夏姨娘身边的那个小丫鬟见势,直接往江有才的面前一跪。
“这里有你说话的地方吗?来人,把这丫鬟拖下去掌嘴!”
苏若水原本就说不出来夏姨娘到底说了什么不敬的话,正愁着,见这丫鬟还在火上浇油,当即就火冒三丈,对着那丫鬟嚷嚷。

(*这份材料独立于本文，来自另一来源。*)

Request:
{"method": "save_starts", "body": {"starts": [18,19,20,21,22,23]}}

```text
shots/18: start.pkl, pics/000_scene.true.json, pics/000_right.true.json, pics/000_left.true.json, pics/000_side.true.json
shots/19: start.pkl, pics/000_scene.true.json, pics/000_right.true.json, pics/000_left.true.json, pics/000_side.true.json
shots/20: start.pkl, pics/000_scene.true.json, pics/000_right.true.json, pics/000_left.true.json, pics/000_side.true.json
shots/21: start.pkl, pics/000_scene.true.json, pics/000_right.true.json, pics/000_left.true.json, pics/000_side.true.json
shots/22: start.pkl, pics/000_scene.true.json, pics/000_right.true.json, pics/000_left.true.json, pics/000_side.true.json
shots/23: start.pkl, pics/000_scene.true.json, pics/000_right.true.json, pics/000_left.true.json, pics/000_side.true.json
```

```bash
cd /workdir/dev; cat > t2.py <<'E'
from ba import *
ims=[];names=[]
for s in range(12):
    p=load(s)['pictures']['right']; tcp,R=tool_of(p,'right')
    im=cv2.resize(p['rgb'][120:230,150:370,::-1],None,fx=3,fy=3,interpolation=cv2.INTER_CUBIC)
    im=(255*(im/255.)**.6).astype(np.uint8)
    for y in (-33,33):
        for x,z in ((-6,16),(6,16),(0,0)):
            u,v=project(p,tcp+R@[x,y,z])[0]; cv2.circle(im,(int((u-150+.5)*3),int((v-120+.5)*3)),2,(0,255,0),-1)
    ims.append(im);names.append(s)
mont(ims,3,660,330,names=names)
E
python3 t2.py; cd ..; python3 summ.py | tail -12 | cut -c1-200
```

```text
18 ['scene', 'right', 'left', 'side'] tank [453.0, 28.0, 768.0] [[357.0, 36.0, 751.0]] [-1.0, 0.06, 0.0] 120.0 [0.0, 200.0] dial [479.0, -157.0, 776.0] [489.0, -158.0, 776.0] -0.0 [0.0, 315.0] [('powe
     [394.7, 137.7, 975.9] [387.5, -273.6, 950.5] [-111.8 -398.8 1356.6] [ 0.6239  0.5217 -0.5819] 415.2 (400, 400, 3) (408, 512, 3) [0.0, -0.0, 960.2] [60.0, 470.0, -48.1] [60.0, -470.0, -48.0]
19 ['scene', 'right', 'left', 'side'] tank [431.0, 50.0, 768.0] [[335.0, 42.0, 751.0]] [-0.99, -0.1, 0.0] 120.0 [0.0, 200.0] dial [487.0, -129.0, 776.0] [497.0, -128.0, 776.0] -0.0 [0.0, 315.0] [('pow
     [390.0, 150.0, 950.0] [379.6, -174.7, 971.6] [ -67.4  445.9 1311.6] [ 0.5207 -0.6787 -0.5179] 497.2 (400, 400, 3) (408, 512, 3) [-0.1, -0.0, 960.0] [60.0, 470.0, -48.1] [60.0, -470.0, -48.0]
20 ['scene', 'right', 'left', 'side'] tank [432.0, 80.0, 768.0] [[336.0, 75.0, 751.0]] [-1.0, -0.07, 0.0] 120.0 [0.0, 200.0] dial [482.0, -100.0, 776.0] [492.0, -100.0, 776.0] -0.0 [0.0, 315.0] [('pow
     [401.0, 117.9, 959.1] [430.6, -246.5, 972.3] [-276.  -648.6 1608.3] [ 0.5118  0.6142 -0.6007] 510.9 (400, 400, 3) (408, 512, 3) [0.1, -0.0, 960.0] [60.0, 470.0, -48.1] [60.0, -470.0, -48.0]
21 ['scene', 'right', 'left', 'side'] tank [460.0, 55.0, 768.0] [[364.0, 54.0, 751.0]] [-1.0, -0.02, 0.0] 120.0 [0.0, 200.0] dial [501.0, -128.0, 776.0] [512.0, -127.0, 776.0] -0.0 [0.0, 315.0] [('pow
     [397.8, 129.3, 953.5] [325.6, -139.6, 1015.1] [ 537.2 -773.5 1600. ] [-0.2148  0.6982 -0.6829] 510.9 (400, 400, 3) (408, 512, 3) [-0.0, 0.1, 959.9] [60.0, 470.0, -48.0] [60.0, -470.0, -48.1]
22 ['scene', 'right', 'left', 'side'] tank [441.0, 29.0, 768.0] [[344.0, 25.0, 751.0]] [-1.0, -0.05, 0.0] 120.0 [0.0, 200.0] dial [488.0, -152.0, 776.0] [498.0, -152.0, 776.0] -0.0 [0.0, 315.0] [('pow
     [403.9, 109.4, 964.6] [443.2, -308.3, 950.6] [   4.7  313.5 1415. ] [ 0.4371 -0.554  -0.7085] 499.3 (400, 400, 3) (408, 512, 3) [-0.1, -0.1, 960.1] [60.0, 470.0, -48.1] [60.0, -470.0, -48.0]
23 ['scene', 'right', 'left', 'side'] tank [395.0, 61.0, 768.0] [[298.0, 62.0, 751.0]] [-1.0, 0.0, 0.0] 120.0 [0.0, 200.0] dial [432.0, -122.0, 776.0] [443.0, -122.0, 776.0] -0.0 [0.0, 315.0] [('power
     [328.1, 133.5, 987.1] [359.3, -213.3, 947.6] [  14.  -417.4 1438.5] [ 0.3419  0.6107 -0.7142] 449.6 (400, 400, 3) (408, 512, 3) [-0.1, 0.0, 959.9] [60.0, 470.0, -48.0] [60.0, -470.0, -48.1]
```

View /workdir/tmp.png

这一声彻底提醒了江有才,他挥开了苏若水的手,头痛的捏了捏太阳穴,声音有些疲累。
“若水,你回去吧,没有事情就不要出来了。”
“侯爷这是什么意思?是要禁足我的意思吗?”
禁足了,断绝了苏若水的一切人脉往来,她就不能再去搬救兵了,这简直要了她的命!
“你自己好好想想,这些年你给我,给侯府带来了什么吧!”
江有才说完,带着丫鬟大步的走出了前院,无论苏若水怎么哭喊,再也不愿意回头再看一眼。
......
“后来呢?”
江浸月脚勾着头,一边拉韧带一边问绿萝。
绿萝脸上青紫还没有退下去,有时候牵动表情还会夸张的龇牙咧嘴一番。
“后来,我听绿棠姐姐说,侯爷到了花园里的时候,夏姨娘还磕在地上,脸颊上有明显的红掌印,嘴角甚至还有血迹,这可把侯爷吓坏了,抱着就去了夏姨娘的院子,等到大夫从夏姨娘院子出来之后,又让人把苏若水院子里的好几个婆子丫鬟发卖了,听说给夏姨娘掌嘴的那个婆子,当场就被切下了一根小拇指。”
绿萝捂着脸,神色微微兴奋。
“现下侯府里所有人都在说,侯府要变天了,要换女主人了呢。”
“意料之中。”
江浸月抿嘴笑了笑,换了条腿压。
苏若水只要在一个人的时候,太好对付了,如今连江浸月也想不出来,江清歌会用什么方法,让江有才回心转意。
“二小姐这么开心?那是否愿意把解药给我?”
窗户动了下,临姨娘从窗户外面,利落的爬了进来。